Sixty-seven healthy volunteers were investigated (29 males, aged 63 +/- 14 years, 48 females, 60 +/- 13 years). Orthogonal lead data (X, Y, and Z) were derived from standard 12-lead ECGs (recording length 6 minutes, sampling rate 1kHz, resolution 0.625 muV) recorded at baseline (BL), and 3 years later at follow-up (FU). P waves were then signal-averaged and analyzed regarding P-wave morphology, locations of maxima, minima, zero-crossings, and P-wave duration (PWD).
No differences of P-wave variables were observed at FU compared to BL, including PWD (127 +/- 12 vs 125 +/- 14 ms at BL and FU, respectively, n.s.). In 59 of the 67 subjects (88%), the P-wave morphology was unaltered at FU. However, in the remaining eight cases a distinctively different morphology was observed. The most common change (P=0.030) was from negative polarity to biphasic (-/+) in Lead Z (n=5). In one case the opposite change was observed and in two cases transition into advanced interatrial block morphology was evident at FU.
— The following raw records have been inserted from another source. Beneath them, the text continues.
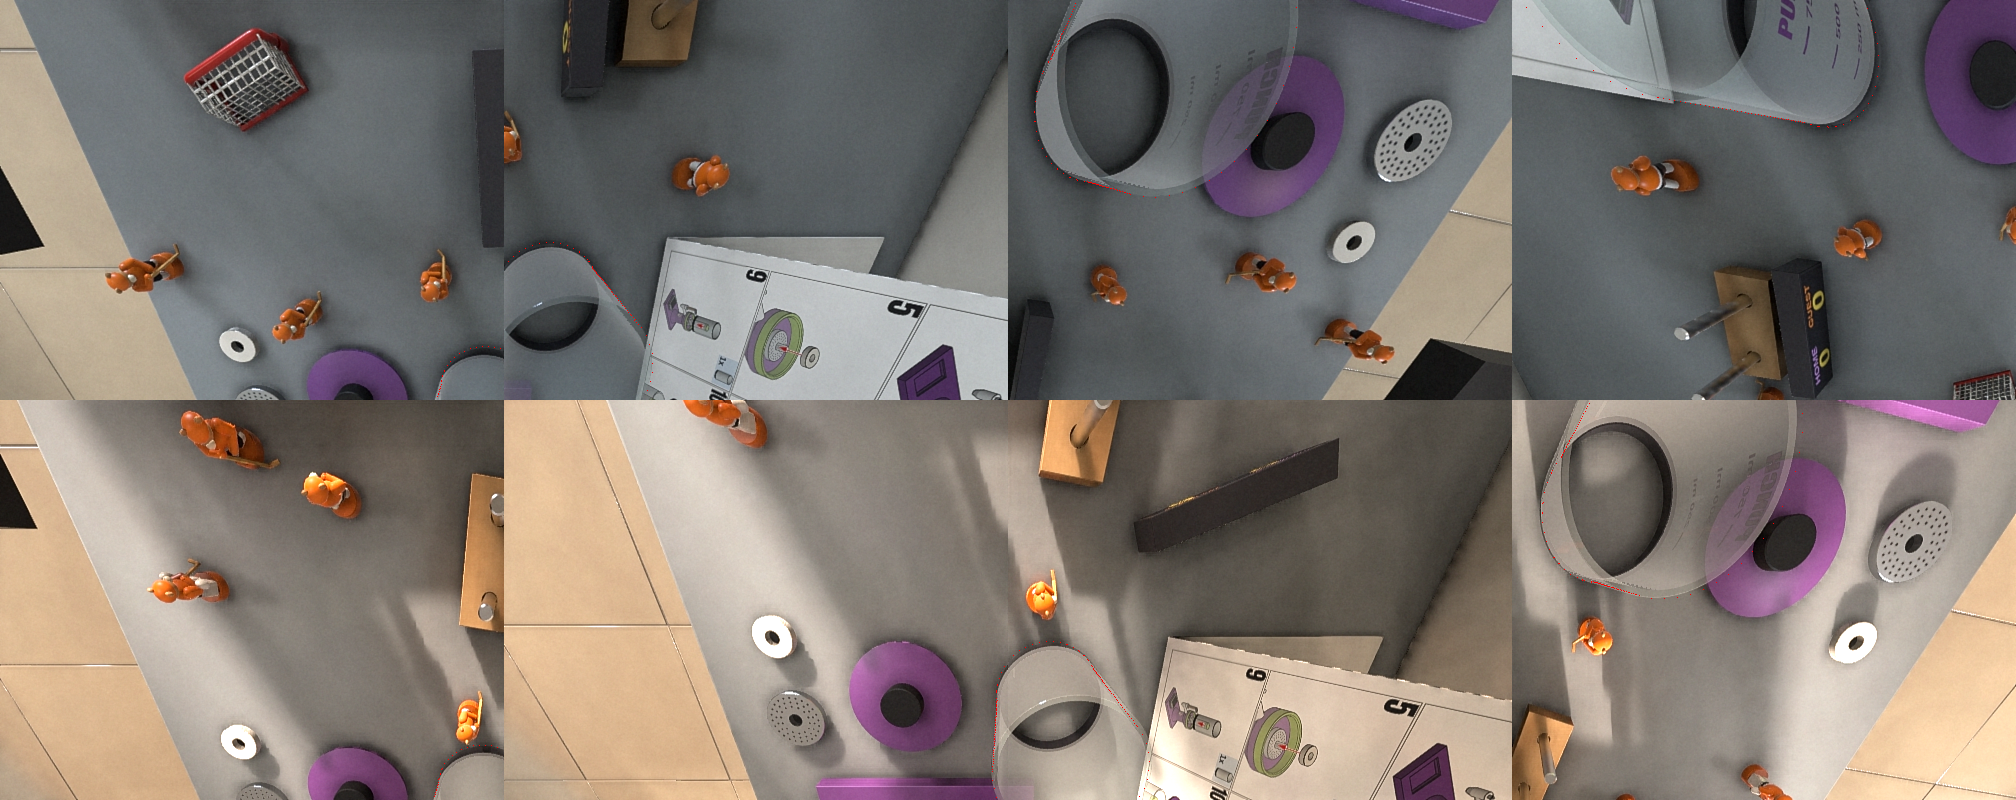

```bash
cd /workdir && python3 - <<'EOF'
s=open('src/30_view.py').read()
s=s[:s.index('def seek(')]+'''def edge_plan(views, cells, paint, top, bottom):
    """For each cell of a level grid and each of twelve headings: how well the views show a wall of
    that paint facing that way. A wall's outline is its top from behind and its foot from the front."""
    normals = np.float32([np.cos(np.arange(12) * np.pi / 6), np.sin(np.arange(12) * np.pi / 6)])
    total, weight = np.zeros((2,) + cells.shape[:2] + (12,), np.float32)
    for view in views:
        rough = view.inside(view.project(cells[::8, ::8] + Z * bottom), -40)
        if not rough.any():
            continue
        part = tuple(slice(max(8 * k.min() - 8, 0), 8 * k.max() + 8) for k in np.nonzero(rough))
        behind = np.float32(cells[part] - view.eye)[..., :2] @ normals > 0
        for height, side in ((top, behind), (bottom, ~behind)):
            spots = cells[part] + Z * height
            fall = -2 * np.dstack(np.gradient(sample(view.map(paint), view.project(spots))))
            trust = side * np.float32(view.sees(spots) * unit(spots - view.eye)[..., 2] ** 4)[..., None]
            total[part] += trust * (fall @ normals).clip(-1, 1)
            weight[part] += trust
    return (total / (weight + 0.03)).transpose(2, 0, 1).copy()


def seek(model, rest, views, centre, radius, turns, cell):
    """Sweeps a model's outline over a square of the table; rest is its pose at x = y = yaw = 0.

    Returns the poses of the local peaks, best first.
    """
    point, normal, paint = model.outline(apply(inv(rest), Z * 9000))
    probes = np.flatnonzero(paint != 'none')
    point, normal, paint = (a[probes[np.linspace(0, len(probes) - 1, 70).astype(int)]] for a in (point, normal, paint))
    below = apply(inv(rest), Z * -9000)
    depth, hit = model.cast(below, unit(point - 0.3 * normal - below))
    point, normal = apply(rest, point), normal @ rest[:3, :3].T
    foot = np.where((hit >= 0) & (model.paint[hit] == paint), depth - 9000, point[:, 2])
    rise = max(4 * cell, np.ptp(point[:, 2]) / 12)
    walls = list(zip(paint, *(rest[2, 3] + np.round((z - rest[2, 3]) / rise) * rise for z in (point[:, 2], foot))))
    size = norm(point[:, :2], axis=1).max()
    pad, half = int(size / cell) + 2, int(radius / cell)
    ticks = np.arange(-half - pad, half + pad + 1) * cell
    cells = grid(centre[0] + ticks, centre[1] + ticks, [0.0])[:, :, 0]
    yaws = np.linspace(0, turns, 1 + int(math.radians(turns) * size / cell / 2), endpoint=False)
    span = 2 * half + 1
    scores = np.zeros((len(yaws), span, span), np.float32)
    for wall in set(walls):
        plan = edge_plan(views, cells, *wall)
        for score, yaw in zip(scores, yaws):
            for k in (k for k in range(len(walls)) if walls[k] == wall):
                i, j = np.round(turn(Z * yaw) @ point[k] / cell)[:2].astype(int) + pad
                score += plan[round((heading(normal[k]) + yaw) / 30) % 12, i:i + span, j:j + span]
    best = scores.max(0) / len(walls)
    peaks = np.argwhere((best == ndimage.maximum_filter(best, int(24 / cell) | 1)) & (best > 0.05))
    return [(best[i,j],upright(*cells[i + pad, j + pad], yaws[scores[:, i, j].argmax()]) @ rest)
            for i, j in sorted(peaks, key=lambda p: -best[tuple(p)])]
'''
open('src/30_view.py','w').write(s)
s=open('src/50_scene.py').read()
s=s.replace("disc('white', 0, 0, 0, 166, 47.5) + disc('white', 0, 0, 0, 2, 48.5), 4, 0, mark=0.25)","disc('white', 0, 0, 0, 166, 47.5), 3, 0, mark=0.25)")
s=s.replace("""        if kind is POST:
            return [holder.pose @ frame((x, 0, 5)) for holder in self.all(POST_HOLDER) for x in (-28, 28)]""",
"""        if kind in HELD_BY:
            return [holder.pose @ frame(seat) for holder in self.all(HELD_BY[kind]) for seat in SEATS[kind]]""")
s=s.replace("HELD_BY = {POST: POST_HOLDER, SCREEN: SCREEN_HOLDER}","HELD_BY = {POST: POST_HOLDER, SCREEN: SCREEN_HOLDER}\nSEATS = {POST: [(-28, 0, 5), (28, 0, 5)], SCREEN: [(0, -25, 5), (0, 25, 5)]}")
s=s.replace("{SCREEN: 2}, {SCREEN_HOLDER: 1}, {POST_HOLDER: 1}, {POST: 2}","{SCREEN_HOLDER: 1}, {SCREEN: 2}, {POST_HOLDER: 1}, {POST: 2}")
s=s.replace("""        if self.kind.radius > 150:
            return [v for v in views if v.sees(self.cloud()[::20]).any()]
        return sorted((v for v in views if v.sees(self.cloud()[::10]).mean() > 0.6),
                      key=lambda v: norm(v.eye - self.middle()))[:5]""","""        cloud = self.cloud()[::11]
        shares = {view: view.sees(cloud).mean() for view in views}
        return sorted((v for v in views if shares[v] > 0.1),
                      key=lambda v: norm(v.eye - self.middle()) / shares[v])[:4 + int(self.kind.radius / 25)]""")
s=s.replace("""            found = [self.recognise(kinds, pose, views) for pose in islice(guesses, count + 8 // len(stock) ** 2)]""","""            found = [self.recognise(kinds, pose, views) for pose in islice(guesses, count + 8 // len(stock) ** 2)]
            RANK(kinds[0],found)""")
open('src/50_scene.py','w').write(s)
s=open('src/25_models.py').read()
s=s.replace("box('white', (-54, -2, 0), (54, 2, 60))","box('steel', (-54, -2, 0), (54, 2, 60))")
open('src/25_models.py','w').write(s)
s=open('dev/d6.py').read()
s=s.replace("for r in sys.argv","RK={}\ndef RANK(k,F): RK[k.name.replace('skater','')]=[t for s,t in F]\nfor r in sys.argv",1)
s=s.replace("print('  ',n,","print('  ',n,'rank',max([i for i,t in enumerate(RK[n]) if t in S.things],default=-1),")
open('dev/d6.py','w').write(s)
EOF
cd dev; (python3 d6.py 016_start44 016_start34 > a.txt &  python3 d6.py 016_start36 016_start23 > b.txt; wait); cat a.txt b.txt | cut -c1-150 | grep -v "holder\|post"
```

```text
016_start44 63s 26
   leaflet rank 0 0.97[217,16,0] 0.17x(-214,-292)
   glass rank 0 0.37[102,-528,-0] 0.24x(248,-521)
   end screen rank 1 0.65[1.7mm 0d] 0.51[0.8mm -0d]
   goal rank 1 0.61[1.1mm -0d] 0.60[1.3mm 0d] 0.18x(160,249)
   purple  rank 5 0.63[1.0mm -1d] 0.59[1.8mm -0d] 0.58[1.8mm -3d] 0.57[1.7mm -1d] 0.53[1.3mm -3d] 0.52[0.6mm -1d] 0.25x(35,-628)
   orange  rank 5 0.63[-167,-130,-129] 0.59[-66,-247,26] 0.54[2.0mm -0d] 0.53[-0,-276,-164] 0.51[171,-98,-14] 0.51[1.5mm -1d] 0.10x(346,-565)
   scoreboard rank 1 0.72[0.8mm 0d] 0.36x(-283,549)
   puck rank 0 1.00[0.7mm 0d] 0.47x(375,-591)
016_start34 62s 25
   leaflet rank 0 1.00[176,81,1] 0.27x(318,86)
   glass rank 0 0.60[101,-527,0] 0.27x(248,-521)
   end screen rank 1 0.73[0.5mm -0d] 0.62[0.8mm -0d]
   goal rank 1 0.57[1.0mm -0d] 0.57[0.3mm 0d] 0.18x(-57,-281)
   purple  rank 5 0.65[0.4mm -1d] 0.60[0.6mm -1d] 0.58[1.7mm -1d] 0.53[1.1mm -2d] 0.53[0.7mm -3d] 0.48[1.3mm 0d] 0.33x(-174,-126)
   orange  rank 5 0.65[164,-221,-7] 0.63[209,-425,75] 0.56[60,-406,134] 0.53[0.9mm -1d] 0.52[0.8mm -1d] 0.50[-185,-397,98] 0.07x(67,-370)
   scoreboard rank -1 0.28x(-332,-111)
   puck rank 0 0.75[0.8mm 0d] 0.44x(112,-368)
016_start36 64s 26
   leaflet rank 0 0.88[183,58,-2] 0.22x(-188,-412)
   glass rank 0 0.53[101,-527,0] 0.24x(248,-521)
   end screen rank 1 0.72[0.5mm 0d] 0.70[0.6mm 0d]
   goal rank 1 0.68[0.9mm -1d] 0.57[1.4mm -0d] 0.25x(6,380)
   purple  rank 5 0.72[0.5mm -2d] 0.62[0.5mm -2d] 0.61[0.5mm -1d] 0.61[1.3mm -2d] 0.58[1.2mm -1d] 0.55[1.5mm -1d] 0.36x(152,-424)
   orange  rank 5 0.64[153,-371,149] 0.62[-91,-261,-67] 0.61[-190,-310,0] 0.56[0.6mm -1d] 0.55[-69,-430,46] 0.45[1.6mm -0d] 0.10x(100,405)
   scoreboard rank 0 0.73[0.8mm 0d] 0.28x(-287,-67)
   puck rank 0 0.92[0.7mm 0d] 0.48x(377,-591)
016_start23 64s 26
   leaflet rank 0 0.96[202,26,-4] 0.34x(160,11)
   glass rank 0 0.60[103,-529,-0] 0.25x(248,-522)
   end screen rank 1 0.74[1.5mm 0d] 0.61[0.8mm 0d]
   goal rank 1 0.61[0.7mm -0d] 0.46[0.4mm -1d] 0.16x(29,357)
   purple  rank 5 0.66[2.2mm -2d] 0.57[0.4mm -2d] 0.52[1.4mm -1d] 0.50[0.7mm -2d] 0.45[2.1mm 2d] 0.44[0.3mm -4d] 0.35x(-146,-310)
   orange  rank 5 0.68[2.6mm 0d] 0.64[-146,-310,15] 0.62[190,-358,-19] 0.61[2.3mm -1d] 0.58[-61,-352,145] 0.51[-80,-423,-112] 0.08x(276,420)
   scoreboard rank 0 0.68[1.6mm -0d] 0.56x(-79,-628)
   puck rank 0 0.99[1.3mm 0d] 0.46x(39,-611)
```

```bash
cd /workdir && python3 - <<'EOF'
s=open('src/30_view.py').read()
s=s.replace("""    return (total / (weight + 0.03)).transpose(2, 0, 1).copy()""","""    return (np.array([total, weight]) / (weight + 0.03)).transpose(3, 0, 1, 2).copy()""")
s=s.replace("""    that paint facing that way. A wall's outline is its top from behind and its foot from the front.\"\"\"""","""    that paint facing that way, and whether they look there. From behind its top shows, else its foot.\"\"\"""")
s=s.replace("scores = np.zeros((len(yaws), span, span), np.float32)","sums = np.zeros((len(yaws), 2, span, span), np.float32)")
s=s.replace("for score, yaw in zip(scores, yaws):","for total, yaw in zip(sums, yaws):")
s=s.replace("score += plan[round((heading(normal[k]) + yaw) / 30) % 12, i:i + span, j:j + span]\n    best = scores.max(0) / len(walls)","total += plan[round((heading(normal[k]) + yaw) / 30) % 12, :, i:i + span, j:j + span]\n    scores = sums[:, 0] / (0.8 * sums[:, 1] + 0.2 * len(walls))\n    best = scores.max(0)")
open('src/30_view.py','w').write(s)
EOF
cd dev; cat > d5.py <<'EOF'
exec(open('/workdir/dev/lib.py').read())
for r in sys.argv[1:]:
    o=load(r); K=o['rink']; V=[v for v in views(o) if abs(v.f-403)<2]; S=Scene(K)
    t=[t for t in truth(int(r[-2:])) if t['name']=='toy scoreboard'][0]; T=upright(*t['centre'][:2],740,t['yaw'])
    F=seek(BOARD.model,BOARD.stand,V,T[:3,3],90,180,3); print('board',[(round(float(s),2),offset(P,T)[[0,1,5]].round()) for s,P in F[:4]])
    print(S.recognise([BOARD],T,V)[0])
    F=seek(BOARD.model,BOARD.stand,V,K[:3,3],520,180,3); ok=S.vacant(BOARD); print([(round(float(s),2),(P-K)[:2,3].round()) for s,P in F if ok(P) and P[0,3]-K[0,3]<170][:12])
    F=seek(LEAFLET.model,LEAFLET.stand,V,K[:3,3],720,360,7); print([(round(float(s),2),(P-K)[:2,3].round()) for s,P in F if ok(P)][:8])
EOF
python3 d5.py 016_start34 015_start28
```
In the majority of healthy subjects, P-wave morphology is stable at 3-year FU. Subtle morphological changes, observed principally in Lead Z, suggest variation of interatrial conduction. These changes could not be detected by measuring conventional PWD that remained unchanged in the total population.
已使用未滤波的信号平均技术描述了健康男性和女性的正交P波形态,其包含心房传导信息。健康受试者P波形态随时间的稳定性尚不完全清楚。
对67名健康志愿者进行了研究(29名男性,年龄63±14岁,48名女性,60±13岁)。正交导联数据(X、Y和Z)来自基线(BL)时记录的标准12导联心电图(记录长度6分钟,采样率1kHz,分辨率0.625μV),以及3年后随访(FU)时的记录。然后对P波进行信号平均,并分析P波形态、最大值、最小值、零交叉点的位置以及P波持续时间(PWD)。
与BL相比,FU时未观察到P波变量的差异,包括PWD(BL和FU时分别为±12和±14ms,无统计学意义)。在67名受试者中的59名(88%)中,FU时P波形态未改变。然而,在其余8例中观察到明显不同的形态。最常见的变化(P=0.030)是Z导联中从负极性变为双相性(-/+)(n=5)。在1例中观察到相反的变化,在2例中FU时明显转变为晚期心房传导阻滞形态。
在大多数健康受试者中,3年随访时P波形态稳定。主要在Z导联观察到的细微形态变化提示心房传导存在变异。通过测量在总体人群中保持不变的传统PWD无法检测到这些变化。